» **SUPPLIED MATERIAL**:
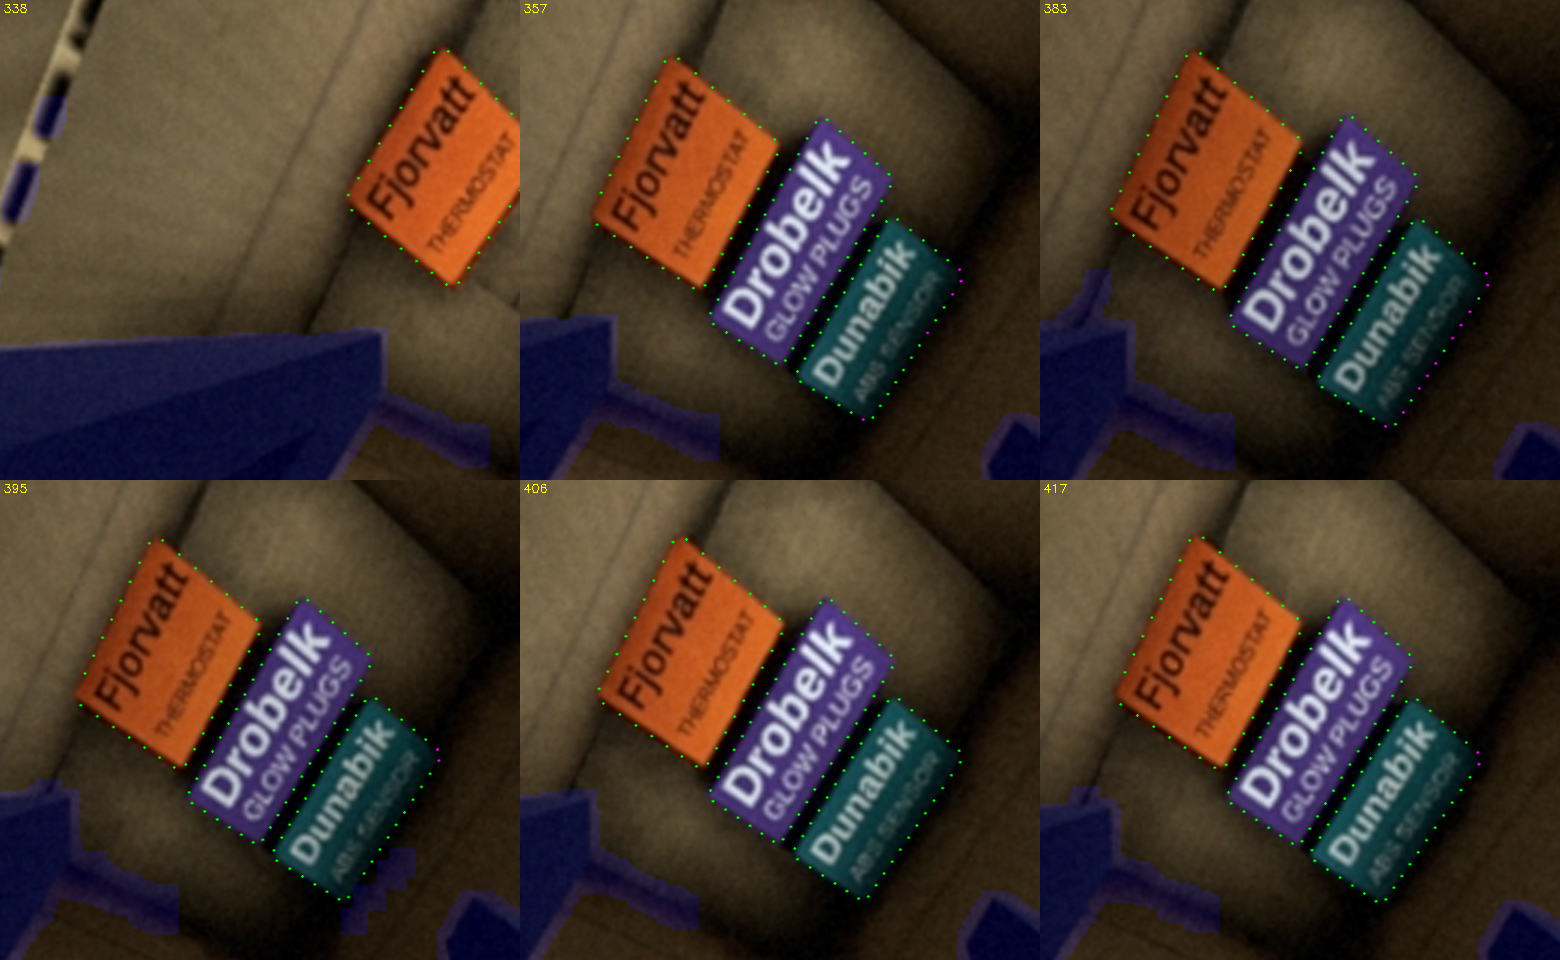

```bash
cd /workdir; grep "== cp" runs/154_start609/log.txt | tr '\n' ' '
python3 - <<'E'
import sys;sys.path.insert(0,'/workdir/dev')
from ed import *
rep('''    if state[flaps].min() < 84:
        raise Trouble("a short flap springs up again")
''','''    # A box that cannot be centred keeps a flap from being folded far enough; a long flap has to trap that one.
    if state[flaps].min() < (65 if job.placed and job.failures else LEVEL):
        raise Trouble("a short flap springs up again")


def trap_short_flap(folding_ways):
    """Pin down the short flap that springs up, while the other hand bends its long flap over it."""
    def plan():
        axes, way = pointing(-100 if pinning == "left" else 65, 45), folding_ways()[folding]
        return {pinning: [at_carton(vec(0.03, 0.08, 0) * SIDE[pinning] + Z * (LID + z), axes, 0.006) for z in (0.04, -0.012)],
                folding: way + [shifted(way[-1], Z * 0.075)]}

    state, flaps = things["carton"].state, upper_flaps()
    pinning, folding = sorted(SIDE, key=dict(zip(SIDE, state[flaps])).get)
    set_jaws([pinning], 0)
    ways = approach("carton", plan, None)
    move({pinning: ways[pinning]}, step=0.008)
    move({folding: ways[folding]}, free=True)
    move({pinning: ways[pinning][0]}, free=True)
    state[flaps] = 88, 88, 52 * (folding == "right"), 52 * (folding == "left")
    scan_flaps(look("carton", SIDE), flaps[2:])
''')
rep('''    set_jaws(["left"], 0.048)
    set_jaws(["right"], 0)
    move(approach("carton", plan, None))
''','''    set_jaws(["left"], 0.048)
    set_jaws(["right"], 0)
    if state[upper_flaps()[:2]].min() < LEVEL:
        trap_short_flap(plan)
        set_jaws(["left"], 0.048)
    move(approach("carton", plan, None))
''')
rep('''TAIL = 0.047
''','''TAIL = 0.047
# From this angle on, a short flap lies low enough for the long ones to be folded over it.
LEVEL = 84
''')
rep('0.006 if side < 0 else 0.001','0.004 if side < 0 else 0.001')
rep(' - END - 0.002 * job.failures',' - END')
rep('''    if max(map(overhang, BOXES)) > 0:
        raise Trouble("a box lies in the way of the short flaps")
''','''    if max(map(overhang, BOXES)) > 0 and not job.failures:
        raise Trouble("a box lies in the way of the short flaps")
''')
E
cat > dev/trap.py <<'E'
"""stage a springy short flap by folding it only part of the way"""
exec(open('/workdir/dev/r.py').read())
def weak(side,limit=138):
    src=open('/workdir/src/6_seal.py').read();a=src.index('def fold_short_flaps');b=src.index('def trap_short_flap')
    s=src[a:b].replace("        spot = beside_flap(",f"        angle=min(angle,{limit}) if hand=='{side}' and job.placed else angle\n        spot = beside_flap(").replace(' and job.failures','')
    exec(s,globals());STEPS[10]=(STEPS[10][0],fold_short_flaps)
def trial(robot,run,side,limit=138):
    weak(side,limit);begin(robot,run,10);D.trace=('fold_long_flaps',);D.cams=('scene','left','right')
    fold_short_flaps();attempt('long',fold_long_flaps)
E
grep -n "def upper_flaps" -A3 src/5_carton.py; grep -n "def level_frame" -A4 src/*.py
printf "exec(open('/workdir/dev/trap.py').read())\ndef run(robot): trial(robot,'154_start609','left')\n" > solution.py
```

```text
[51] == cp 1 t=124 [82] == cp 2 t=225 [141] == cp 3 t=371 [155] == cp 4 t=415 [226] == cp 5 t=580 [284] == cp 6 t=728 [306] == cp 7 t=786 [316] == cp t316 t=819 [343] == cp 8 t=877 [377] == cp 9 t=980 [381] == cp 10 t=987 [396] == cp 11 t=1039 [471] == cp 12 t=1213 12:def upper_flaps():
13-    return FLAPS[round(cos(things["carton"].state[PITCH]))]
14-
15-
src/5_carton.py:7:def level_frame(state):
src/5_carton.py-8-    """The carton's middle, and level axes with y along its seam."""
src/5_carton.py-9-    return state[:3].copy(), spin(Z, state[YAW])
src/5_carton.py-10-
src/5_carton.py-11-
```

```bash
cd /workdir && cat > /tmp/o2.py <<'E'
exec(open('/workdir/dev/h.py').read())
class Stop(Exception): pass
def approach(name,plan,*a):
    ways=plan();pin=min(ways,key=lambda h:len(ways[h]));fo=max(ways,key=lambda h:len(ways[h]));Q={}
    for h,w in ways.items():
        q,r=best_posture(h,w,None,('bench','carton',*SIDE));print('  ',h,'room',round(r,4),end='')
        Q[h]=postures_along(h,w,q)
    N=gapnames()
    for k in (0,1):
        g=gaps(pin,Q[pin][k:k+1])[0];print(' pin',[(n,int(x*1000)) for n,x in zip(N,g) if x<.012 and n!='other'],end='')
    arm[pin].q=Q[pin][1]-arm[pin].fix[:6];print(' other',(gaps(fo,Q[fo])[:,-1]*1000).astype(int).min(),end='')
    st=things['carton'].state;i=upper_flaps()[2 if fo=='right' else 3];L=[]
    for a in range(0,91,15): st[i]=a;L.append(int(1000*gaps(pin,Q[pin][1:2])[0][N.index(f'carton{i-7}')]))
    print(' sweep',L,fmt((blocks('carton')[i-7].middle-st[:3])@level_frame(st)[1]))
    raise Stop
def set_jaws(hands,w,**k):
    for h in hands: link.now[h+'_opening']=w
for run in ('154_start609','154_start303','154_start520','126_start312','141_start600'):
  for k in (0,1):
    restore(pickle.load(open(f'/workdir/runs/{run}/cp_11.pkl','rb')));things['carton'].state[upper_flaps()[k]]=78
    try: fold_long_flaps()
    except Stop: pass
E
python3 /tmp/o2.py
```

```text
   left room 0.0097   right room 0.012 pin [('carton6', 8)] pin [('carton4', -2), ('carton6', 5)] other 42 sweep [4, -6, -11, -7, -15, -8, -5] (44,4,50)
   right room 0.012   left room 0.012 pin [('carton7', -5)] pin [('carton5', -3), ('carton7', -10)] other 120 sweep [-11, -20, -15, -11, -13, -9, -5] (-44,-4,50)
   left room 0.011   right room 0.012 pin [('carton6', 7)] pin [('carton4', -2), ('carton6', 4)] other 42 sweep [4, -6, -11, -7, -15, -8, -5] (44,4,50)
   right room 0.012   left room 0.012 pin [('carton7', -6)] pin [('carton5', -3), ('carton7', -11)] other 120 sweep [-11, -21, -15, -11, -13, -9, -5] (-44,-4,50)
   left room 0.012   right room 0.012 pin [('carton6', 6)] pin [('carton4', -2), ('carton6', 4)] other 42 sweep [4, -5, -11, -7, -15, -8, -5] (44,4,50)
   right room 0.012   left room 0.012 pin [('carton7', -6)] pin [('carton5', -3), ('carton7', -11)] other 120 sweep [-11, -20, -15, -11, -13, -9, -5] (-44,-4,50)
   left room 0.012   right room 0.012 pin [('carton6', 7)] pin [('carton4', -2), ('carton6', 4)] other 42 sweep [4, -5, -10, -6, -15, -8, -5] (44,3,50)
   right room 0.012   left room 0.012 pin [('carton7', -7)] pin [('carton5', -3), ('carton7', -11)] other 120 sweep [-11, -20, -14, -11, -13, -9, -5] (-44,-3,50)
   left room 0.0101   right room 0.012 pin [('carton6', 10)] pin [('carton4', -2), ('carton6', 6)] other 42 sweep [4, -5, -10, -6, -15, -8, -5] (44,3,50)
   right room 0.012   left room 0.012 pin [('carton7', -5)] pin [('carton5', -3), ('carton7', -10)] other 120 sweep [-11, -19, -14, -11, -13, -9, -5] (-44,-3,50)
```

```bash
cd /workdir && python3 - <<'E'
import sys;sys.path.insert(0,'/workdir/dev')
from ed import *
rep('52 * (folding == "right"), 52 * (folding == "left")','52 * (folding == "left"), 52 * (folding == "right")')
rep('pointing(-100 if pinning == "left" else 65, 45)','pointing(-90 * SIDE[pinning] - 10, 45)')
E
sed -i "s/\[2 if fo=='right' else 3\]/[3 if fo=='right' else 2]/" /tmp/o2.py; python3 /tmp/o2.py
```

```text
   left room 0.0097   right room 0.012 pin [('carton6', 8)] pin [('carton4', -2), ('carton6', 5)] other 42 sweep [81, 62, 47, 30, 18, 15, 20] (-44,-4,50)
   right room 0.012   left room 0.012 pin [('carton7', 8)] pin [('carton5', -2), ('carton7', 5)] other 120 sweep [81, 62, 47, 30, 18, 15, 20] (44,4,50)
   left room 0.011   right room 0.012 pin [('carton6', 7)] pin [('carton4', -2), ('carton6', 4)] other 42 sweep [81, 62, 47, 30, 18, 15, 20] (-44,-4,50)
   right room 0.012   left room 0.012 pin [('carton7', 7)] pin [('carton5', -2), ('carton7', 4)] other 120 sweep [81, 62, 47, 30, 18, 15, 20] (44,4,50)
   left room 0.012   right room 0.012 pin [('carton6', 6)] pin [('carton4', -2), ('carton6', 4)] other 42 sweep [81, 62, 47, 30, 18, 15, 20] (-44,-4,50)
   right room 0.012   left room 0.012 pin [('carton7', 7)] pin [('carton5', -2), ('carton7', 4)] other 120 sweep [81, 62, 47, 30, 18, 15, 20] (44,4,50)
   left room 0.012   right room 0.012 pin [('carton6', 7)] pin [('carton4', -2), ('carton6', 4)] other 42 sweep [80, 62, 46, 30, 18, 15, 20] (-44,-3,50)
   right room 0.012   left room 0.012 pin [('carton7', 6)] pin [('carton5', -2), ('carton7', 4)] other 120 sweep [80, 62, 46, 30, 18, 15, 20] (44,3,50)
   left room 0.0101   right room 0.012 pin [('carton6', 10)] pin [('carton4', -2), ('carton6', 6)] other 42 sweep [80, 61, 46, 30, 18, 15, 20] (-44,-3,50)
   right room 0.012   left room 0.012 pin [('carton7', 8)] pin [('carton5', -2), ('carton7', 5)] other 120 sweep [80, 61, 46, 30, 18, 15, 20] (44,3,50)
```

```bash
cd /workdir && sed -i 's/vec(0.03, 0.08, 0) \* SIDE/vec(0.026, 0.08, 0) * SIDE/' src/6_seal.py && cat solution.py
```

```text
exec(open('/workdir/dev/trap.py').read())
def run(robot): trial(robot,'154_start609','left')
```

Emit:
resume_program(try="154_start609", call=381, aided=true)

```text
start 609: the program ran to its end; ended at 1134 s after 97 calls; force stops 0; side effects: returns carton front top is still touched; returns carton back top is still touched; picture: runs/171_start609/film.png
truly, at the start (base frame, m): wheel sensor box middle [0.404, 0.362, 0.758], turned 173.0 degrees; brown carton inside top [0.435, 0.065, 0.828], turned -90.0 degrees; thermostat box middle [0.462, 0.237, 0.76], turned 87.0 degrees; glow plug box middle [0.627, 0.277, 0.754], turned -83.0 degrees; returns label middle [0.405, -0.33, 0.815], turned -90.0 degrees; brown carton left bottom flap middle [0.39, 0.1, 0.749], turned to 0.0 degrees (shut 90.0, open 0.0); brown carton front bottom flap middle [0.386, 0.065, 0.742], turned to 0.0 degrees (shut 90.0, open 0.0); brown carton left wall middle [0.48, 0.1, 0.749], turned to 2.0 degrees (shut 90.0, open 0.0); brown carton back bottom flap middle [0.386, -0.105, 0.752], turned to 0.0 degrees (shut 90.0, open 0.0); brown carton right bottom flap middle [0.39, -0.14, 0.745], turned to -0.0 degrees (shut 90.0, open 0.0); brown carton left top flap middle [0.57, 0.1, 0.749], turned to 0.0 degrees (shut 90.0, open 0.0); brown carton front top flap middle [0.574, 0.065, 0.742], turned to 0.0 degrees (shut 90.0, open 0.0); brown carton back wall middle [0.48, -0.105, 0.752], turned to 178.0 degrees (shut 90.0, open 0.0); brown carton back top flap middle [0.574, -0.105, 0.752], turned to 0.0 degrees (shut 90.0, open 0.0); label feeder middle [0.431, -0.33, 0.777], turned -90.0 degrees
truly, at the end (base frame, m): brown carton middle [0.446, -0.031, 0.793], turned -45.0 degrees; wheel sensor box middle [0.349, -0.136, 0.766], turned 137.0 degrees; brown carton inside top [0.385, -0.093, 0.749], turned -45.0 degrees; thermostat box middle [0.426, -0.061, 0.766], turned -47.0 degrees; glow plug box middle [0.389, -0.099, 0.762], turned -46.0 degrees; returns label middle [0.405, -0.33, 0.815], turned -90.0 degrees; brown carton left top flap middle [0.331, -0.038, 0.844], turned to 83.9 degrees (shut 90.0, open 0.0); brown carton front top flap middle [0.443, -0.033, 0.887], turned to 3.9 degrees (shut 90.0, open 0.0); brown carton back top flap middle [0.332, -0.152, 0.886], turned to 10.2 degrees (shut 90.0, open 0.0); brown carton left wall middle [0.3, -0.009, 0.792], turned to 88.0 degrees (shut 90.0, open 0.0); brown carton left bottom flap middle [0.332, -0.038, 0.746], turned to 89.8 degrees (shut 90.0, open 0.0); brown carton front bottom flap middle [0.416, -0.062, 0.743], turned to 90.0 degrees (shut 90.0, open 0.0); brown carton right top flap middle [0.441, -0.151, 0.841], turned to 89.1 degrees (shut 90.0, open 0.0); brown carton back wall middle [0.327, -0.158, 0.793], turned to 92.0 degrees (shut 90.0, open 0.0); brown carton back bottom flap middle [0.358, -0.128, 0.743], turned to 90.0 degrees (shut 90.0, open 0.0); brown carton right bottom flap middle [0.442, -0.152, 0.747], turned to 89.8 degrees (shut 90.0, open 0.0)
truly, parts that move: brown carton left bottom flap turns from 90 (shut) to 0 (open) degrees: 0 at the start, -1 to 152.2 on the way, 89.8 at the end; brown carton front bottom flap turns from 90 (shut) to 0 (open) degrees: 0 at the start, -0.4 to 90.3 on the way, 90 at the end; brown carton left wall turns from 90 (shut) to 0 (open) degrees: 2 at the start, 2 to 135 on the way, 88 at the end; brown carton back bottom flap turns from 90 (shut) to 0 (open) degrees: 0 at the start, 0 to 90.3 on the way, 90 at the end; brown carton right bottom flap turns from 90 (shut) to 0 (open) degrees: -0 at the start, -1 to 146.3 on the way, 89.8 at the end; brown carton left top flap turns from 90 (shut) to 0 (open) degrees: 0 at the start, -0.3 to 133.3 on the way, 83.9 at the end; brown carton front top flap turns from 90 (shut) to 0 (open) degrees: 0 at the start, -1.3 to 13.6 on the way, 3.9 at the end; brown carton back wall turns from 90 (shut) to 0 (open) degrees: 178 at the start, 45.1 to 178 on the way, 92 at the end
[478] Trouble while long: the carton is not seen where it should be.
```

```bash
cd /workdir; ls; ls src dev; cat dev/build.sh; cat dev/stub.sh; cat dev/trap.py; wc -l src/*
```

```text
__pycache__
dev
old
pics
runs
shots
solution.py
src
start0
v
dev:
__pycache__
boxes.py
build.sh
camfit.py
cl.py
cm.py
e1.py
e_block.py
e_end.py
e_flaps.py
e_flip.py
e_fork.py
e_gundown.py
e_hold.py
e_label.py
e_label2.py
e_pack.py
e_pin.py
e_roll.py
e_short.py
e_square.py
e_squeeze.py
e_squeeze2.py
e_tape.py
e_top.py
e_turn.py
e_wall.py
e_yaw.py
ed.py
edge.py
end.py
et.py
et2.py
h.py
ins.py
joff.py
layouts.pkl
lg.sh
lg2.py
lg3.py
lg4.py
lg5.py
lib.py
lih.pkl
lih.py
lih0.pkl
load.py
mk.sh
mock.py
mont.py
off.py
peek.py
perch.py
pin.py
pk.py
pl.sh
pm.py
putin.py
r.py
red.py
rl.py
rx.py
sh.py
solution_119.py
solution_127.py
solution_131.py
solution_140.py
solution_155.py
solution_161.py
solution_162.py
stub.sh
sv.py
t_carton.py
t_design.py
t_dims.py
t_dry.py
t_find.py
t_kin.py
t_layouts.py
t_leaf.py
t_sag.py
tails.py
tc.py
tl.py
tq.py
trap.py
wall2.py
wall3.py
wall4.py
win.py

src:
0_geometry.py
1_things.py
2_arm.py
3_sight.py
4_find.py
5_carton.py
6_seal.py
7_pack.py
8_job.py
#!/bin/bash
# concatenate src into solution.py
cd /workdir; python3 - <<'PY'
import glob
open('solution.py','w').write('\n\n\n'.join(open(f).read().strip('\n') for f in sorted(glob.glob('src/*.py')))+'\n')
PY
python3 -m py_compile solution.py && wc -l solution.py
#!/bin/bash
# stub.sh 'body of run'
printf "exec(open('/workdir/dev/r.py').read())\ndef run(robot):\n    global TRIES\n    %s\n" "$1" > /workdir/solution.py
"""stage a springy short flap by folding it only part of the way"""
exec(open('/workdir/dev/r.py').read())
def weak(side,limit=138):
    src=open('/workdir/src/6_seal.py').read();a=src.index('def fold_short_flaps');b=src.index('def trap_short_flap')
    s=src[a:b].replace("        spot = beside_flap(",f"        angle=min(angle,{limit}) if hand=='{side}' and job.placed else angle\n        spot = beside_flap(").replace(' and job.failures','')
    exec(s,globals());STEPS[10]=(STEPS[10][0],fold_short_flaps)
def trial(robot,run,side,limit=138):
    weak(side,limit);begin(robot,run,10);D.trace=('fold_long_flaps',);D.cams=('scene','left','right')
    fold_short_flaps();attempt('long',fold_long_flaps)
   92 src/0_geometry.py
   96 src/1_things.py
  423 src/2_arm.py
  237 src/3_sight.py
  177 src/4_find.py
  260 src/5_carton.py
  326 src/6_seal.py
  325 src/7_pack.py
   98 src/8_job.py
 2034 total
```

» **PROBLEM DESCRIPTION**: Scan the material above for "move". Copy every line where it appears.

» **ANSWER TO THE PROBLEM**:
    move({pinning: ways[pinning]}, step=0.008)
    move({folding: ways[folding]}, free=True)
    move({pinning: ways[pinning][0]}, free=True)
    move(approach("carton", plan, None))
    move(approach("carton", plan, None))
truly, parts that move: brown carton left bottom flap turns from 90 (shut) to 0 (open) degrees: 0 at the start, -1 to 152.2 on the way, 89.8 at the end; brown carton front bottom flap turns from 90 (shut) to 0 (open) degrees: 0 at the start, -0.4 to 90.3 on the way, 90 at the end; brown carton left wall turns from 90 (shut) to 0 (open) degrees: 2 at the start, 2 to 135 on the way, 88 at the end; brown carton back bottom flap turns from 90 (shut) to 0 (open) degrees: 0 at the start, 0 to 90.3 on the way, 90 at the end; brown carton right bottom flap turns from 90 (shut) to 0 (open) degrees: -0 at the start, -1 to 146.3 on the way, 89.8 at the end; brown carton left top flap turns from 90 (shut) to 0 (open) degrees: 0 at the start, -0.3 to 133.3 on the way, 83.9 at the end; brown carton front top flap turns from 90 (shut) to 0 (open) degrees: 0 at the start, -1.3 to 13.6 on the way, 3.9 at the end; brown carton back wall turns from 90 (shut) to 0 (open) degrees: 178 at the start, 45.1 to 178 on the way, 92 at the end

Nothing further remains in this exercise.